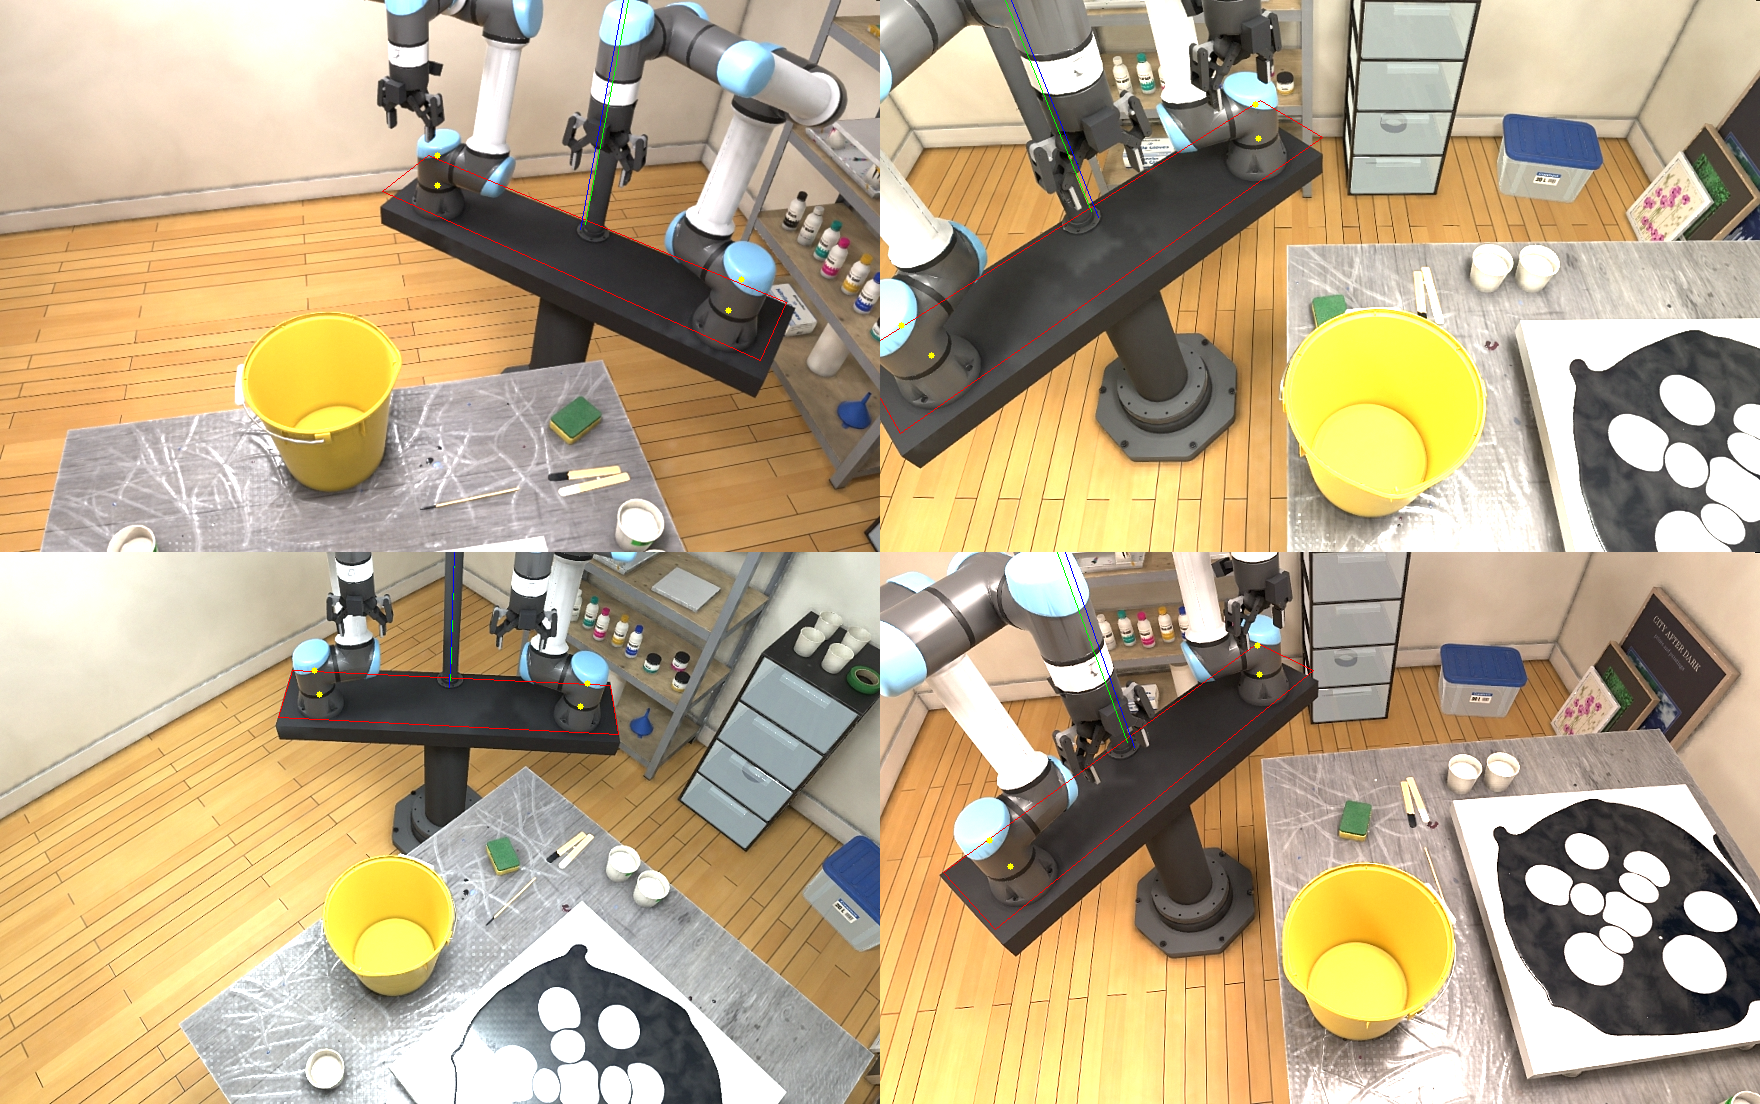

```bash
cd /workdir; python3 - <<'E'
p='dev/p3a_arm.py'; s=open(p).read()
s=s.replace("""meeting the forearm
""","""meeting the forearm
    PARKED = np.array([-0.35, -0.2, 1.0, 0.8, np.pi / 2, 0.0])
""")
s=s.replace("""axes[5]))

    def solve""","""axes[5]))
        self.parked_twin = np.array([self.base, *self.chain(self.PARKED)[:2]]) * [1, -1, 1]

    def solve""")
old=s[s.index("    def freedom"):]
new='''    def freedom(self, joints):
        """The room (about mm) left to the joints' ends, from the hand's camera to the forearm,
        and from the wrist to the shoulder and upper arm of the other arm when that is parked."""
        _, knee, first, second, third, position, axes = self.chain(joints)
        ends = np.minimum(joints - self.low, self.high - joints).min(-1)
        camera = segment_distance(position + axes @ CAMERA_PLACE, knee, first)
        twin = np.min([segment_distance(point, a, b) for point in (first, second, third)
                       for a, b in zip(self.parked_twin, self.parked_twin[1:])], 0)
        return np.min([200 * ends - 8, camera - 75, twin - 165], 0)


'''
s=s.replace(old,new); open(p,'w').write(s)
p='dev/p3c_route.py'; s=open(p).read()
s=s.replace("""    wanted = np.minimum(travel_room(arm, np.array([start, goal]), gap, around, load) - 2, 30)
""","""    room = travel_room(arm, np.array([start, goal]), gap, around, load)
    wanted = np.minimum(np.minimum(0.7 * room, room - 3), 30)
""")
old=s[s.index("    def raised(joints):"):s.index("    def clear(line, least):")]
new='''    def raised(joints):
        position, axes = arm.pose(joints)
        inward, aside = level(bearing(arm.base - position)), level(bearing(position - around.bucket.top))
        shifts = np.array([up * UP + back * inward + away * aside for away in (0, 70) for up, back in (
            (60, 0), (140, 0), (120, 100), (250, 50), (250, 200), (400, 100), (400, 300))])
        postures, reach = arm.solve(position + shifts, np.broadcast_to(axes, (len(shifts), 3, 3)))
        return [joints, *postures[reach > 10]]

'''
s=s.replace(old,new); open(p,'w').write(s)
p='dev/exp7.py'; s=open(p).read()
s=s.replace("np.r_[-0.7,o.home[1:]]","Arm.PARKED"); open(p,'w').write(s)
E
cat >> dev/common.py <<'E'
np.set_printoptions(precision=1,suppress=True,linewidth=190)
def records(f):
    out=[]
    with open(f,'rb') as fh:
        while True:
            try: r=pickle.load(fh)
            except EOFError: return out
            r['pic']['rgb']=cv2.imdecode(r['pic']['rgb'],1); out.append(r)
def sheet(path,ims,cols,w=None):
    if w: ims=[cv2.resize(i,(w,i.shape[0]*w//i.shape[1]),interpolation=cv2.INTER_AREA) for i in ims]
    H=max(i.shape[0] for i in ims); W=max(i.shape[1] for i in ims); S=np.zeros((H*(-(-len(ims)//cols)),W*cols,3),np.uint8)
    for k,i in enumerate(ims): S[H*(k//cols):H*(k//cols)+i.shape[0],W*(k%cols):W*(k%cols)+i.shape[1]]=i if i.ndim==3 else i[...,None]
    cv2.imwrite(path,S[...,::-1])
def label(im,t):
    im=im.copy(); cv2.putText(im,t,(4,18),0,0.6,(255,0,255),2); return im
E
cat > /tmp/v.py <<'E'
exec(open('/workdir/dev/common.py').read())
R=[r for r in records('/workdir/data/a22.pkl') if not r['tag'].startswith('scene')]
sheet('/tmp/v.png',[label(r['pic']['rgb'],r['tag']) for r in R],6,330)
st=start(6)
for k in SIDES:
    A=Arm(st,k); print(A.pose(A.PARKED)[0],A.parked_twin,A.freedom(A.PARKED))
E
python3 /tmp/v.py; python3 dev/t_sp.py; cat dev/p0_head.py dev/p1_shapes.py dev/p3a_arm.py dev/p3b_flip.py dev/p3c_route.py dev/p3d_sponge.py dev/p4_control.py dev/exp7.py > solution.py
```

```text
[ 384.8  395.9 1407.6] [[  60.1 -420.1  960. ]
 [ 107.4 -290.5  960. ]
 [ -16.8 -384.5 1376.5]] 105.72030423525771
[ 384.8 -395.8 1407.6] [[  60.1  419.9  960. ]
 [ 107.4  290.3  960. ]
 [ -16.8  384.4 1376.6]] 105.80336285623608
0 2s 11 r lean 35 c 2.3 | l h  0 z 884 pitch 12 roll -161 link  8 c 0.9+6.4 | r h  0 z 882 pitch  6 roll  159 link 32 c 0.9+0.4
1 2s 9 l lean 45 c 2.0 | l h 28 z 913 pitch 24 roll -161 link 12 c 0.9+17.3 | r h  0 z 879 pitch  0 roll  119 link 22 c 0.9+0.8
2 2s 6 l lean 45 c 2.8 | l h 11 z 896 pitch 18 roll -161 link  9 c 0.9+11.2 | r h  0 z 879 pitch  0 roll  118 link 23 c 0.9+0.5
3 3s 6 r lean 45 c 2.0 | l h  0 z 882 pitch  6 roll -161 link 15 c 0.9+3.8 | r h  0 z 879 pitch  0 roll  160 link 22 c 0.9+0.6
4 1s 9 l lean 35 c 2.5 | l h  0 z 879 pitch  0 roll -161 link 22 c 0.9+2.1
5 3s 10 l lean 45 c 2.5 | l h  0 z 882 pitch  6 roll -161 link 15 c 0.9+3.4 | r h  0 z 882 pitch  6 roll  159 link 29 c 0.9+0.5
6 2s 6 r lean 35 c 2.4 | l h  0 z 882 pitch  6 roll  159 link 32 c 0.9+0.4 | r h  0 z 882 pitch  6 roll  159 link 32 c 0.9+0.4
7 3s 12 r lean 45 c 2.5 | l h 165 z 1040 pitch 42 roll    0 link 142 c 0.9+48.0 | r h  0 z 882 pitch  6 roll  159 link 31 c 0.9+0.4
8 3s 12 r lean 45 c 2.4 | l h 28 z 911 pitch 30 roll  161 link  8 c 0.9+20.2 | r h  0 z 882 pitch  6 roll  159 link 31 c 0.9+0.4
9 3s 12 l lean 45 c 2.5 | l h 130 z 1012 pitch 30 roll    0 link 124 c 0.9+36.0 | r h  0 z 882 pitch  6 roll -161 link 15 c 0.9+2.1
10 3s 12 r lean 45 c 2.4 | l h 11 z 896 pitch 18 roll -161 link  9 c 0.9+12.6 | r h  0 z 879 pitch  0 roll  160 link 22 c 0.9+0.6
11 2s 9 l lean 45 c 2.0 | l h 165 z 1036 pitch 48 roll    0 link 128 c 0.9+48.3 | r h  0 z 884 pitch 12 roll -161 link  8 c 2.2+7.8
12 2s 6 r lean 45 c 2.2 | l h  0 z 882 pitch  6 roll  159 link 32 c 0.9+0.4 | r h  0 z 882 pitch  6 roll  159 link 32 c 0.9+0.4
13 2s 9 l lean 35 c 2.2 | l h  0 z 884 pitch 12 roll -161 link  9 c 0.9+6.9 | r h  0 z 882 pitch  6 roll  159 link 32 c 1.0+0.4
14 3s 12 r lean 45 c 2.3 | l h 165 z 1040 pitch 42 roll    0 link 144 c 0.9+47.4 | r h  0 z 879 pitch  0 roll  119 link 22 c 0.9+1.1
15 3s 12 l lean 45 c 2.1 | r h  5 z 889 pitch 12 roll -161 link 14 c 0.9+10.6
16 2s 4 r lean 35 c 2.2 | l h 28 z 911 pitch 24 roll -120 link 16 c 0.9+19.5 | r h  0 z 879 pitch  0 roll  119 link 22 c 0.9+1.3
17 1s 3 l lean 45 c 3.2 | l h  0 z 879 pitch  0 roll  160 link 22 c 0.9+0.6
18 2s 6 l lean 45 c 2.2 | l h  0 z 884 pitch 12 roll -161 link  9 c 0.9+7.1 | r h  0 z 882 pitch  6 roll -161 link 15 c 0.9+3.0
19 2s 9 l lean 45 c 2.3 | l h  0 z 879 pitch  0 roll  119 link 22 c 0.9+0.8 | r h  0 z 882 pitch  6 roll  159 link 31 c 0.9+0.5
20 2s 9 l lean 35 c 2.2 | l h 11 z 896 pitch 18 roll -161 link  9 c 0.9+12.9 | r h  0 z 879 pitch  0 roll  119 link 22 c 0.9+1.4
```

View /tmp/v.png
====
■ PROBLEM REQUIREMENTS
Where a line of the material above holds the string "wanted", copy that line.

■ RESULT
s=s.replace("""    wanted = np.minimum(travel_room(arm, np.array([start, goal]), gap, around, load) - 2, 30)
    wanted = np.minimum(np.minimum(0.7 * room, room - 3), 30)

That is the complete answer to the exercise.